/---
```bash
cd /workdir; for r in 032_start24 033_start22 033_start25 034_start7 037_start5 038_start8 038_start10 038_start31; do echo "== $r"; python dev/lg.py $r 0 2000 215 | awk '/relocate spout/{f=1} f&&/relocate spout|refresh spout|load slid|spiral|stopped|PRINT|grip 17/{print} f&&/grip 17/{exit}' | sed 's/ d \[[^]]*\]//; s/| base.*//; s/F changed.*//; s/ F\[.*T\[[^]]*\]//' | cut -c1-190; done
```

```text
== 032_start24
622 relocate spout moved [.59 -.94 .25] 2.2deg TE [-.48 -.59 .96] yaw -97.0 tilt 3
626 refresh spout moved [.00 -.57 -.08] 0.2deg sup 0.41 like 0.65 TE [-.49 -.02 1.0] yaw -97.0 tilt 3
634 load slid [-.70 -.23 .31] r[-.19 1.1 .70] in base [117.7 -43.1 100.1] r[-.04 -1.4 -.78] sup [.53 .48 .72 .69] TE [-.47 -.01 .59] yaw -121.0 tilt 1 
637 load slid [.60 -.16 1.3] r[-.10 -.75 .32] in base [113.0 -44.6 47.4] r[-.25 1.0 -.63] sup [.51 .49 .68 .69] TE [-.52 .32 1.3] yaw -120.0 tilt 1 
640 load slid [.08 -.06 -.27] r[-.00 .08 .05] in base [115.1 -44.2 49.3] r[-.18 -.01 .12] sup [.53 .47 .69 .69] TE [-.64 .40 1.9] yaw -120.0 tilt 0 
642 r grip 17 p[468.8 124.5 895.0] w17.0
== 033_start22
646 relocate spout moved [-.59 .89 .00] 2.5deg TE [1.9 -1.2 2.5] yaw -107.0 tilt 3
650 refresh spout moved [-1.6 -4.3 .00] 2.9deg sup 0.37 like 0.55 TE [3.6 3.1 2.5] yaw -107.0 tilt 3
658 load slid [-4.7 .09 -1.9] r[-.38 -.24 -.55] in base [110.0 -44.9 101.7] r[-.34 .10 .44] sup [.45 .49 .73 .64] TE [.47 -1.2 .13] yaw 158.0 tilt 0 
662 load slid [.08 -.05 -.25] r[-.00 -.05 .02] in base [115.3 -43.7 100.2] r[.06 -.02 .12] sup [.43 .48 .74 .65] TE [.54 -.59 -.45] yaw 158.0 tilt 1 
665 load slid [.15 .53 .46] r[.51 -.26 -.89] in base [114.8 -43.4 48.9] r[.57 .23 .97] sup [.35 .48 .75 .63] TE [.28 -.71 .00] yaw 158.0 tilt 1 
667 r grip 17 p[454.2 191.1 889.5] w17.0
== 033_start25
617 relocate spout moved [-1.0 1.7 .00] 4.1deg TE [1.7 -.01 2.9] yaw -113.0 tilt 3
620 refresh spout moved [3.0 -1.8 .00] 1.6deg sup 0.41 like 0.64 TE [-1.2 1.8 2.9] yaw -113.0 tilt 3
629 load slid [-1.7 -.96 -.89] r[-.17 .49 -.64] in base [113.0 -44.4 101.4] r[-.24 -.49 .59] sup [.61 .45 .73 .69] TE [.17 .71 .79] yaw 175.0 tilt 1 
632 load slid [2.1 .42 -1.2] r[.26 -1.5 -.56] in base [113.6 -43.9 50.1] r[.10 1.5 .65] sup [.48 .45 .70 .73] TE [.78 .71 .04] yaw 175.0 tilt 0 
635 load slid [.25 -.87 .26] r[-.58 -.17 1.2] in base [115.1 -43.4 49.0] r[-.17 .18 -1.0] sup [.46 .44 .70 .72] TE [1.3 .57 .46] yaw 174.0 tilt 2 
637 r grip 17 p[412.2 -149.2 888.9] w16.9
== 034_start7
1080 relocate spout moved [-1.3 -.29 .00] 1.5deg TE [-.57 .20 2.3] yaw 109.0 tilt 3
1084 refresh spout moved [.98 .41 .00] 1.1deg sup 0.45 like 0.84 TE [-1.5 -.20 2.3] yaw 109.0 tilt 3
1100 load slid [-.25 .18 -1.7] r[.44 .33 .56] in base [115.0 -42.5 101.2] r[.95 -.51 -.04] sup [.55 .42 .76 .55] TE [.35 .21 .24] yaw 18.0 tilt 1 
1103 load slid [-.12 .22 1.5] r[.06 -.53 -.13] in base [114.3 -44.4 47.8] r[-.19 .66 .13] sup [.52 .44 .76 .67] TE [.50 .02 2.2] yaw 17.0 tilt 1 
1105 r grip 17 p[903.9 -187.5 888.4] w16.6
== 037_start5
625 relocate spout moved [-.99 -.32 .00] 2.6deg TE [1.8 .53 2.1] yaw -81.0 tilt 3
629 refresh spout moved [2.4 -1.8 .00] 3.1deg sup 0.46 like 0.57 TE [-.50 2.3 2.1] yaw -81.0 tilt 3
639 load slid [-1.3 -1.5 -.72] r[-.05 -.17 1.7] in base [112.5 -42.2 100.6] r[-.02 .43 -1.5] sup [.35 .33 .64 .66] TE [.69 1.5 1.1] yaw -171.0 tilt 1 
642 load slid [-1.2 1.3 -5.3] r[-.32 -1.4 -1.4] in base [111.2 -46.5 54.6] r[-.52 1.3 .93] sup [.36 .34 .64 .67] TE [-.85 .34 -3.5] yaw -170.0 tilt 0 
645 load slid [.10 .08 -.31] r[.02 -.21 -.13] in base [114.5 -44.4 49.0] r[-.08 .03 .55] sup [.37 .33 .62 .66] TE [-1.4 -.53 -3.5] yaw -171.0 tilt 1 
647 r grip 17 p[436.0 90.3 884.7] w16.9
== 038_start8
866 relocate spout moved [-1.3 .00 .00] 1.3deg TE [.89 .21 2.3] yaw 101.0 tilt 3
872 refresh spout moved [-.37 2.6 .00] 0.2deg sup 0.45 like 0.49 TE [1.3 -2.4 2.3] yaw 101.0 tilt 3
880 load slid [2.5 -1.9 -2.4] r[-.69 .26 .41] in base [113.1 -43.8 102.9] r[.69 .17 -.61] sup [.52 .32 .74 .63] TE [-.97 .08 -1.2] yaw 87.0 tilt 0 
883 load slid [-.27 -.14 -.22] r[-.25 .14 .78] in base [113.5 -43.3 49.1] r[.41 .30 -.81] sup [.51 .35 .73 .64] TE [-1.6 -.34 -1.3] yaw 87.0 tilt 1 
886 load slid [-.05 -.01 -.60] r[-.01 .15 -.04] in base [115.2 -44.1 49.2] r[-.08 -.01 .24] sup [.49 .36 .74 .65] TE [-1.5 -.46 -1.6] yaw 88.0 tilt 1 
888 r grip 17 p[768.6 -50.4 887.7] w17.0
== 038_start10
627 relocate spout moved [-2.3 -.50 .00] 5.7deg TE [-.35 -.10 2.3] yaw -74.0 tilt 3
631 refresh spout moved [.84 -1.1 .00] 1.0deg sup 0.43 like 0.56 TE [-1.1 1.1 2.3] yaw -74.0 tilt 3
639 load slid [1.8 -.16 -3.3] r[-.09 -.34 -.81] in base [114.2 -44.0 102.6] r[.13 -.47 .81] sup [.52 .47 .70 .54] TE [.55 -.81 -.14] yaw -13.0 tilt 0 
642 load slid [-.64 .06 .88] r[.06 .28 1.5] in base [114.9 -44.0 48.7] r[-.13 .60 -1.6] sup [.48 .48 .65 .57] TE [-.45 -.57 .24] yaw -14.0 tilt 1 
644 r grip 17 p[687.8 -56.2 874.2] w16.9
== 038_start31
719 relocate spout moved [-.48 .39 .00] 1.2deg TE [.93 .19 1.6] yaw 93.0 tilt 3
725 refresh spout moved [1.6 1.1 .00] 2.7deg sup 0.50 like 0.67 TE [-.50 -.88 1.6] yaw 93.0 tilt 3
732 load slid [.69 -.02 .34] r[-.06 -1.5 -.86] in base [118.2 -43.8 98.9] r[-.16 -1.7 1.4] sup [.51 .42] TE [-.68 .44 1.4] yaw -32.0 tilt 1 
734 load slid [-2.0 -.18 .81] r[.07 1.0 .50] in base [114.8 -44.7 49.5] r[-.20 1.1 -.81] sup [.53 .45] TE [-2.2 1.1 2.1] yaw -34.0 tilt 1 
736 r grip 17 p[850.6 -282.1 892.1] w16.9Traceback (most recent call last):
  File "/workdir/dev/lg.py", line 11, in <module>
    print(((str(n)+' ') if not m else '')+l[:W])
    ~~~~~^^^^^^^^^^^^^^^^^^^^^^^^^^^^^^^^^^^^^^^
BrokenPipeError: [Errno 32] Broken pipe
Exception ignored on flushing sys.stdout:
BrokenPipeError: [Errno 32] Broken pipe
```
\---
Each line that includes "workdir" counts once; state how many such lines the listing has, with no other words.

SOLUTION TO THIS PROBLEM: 2